What’s Next for Zero Waste? Insights From Greenbuild 2025

(l to r) Holly Griffith, USGBC; Stefan Moedritzer, Google; Anna Dengler, Great Forest at Greenbuild 2025.

Great Forest joined sustainability and green building professionals from around the world at the 2025 Greenbuild Conference & Expo in November to discuss zero waste and the future of the built environment. With roughly 15,000 attendees and more than 100 sessions, this year’s event highlighted the momentum driving the green building movement forward.

At What’s Next for Zero Waste?: The Future of Materials Management, Anna Dengler, Great Forest’s senior sustainability advisor, took the stage with Holly Griffith from the U.S. Green Building Council and Stefan Moedritzer from Google to explore how organizations can rethink materials, systems, and strategies to reduce waste and improve outcomes.

Here are our three most critical takeaways from this forward-looking conversation.

Zero Waste Insights You Need to Know From Greenbuild 2025

#1 Low-Tech Human Solutions Are Beating AI (For Now)

While Artificial Intelligence is helping material recovery facilities (MRFs) become more efficient at sorting and more responsive to market forces, we are seeing a disconnect at the point of disposal within buildings and businesses. Technology to help people decide what goes in which bin is still lagging, and recycling contamination remains a major problem, with many recyclables lost to the landfill.

The surprising solution? Low-tech waste sorting by hand, which is labor-intensive, but can produce fast results at a fraction of the cost of more complex solutions, ensuring recyclables are recovered and streams are clean. This manual process is a key step to zero waste.

What this means for your business:

Businesses that implement manual sorting can increase their waste diversion rate by 15 to 35 percent, making it one of the quickest ways to reach the 90 percent diversion goal for zero waste.

#2 Rethink Compostable Plastics

The capacity for organic waste diversion, such as commercial composting, has increased significantly over the past decade. However, the panel agreed that the accompanying rise in compostable plastics is not the best sustainable solution.

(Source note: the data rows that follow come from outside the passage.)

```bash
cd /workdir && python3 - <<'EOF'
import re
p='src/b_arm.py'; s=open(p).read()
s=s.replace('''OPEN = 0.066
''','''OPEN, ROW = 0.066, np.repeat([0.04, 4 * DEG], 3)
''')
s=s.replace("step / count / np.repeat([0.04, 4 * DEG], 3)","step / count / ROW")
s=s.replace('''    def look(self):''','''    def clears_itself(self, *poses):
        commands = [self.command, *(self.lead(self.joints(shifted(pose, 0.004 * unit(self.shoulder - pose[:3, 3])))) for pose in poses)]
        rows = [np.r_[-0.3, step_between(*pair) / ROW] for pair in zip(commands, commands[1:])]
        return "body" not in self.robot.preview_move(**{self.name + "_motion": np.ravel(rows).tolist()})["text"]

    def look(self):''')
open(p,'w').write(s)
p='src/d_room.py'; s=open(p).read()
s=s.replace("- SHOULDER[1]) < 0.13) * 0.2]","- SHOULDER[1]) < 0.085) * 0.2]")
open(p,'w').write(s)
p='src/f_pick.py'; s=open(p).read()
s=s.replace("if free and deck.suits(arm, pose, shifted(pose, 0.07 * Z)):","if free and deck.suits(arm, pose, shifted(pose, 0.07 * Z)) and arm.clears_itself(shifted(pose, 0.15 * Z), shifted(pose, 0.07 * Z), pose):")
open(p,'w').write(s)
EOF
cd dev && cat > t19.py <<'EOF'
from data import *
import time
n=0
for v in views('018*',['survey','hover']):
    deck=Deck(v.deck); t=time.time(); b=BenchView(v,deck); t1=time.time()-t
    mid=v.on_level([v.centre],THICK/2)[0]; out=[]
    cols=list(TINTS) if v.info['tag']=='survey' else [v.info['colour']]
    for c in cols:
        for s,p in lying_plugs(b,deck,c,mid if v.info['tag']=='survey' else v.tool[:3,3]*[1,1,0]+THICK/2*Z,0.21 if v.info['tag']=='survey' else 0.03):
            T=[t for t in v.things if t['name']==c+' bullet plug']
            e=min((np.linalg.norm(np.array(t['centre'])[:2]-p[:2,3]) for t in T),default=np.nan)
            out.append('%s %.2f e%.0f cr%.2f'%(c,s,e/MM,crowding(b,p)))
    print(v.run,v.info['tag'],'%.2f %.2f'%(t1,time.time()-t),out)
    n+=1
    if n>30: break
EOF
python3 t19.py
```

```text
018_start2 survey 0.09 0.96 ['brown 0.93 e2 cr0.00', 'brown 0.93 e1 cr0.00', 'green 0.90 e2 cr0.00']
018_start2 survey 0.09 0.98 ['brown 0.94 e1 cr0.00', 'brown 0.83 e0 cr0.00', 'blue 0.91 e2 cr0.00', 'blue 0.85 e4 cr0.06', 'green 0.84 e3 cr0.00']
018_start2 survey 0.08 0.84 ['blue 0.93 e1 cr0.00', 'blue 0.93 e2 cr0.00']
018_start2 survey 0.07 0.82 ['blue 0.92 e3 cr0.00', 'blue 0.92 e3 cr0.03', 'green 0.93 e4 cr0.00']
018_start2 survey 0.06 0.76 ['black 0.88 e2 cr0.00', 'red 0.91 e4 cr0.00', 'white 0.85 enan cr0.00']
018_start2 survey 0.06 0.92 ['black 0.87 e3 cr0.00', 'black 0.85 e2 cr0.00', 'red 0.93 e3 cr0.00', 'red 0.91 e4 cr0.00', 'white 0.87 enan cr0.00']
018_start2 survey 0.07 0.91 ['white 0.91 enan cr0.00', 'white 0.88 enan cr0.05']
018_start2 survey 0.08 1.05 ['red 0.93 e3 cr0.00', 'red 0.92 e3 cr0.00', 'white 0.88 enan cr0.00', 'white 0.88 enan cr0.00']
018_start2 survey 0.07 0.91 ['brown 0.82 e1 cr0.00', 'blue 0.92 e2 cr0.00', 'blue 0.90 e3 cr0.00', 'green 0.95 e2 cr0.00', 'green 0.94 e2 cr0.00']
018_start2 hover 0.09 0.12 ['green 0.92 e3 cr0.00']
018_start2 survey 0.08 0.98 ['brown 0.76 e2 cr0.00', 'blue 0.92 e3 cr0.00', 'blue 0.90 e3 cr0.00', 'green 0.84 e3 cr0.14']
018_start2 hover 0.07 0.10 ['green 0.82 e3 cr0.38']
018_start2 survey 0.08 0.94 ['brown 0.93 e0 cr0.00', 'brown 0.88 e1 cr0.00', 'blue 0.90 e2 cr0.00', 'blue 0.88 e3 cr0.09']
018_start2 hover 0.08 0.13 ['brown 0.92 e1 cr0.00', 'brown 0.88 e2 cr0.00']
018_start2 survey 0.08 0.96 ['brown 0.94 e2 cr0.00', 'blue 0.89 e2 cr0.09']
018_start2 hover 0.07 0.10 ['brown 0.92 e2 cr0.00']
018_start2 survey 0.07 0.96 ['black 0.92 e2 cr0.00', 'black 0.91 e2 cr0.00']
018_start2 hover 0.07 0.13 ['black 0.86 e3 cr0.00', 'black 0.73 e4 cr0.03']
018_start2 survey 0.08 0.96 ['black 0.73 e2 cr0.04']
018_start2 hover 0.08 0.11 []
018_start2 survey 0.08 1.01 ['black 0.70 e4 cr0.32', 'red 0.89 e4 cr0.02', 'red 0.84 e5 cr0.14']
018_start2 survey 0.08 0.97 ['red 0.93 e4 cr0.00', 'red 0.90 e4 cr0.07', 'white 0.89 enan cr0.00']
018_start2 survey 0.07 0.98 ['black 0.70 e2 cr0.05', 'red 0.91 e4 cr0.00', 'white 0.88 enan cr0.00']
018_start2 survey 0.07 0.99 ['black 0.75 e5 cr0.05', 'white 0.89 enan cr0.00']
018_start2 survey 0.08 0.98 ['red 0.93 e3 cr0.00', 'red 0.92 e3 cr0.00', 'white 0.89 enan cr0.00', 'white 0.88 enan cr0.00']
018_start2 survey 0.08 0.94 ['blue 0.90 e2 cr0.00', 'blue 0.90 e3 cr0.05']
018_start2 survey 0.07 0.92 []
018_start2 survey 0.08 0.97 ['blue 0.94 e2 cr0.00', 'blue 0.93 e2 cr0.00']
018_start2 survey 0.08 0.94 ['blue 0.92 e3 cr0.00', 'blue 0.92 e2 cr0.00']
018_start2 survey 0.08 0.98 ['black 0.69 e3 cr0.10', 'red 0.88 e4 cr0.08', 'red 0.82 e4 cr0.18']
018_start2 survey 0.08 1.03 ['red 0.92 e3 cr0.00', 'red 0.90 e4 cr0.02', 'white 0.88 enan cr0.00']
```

While compostable options are getting better every day, they still pose multiple problems and may actually increase waste due to confusion and improper processing. Many compostable products are discarded with trash, and even if they are diverted, they will likely be rejected by commercial composting facilities and end up in the landfill.

What this means for your business:

Focus on a more zero waste-friendly solution by championing reuse or recycling over single-use compostable plastics. This is a more reliable way to reduce waste and your material footprint.

#3 The Return of Refillables

An old idea is making a comeback: using refillable containers similar to milk bottles used in the past century. Currently, only about 29% of plastic beverage bottles are recycled in the U.S., with most ending up in the landfill.

Extended Producer Responsibility (EPR) laws for packaging are beginning to pop up across the country, starting with California, Colorado, Maine, Maryland, Minnesota, Oregon and Washington. These regulatory actions are designed to encourage both using recycled content and switching to reusable, refillable containers.

Internationally, countries like Germany are further along in their drive to encourage zero waste and circularity. Since 2023, it has been mandatory for most German restaurants and cafes to offer reusable alternatives to single-use containers, and supermarket chains in the country have also piloted systems where customers can refill their own containers with products like shampoo.

What this means for your business:

Prepare for a circular future by evaluating refillable container options for your business’s bathrooms, breakrooms, cafeterias or retail operations. Staying ahead of regulatory changes and embracing reuse will be key to long-term sustainability.